El Instituto Nacional de Obras Sociales (INOS) primero, y la Administración Nacional de Servicios de Salud (ANSSAL) después, demostraron total ineptitud para el control de los servicios médicos brindados por las obras sociales o por los prestadores privados, subcontratados a tal fin por las obras sociales. De esta forma, conocidas y masivas maniobras de sobrefacturación pudieron tener lugar sin que el organismo de control tomara cartas en el asunto y lo mismo puede ser afirmado con relación a la calidad de las prestaciones recibidas por los afiliados. Está aún por verse la capacidad regulatoria de la flamante Superintendencia de AFJP; sin embargo, los comienzos no son halagüeños debido a que en el mismo momento de lanzamiento del nuevos sistema, varias AFJP violaban en su publicidad la norma que impedía hacer referencia a las instituciones bancarias que las respaldaban.

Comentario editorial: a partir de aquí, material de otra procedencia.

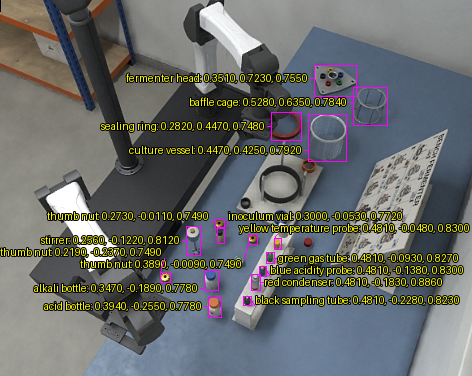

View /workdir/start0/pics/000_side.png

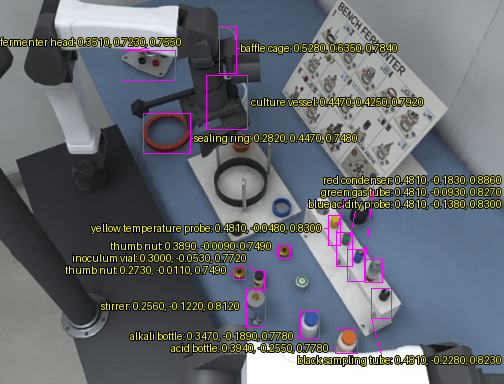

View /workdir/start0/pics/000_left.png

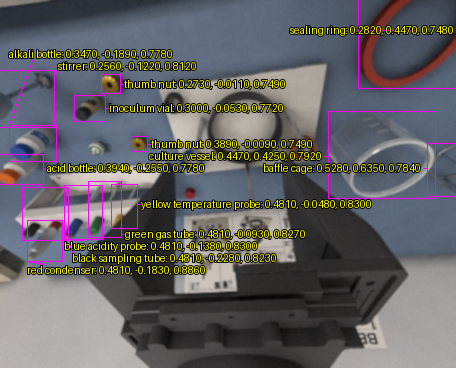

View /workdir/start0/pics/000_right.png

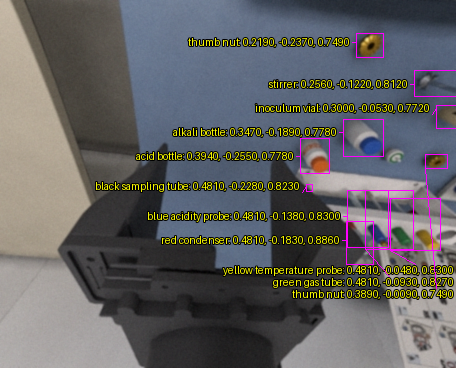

El caso de la DGI es particularmente importante, demostrando que frente a la necesidad de equilibrar las cuentas fiscales, el Estado puede montar equipos de trabajo, recursos informáticos y campañas publicitarias que se han traducido en un importante incremento de los ingresos públicos. Este organismo tuvo un fuerte incremento de personal y cuenta hoy con más de 16.000 empleados en todo el país. Se han modernizado los equipamientos y programas informáticos y de esta manera se está en condiciones de cruzar la información de los mayores contribuyentes menores. El organismo realizó un promedio de 72 clausuras diarias de establecimientos en 1.993, contra 39 en 1.992 y sólo 4 en 1.991.

La DGI tomó a su cargo el control de la recaudación previsional antes en manos de la Dirección General de Recaudación Previsional. De tal manera también puede cruzar información tributaria con previsional y de este modo ejercer un mejor control sobre la evasión. La DGI tiene hoy 3.500 inspectores en el país que cobran un promedio de 1.300 pesos. Logró desarrollar un grupo de inspectores especial, “los intocables”, para ejercer control sobre los mayores contribuyentes. El presupuesto del organismo era en 1.992 del orden de los 420 millones de pesos.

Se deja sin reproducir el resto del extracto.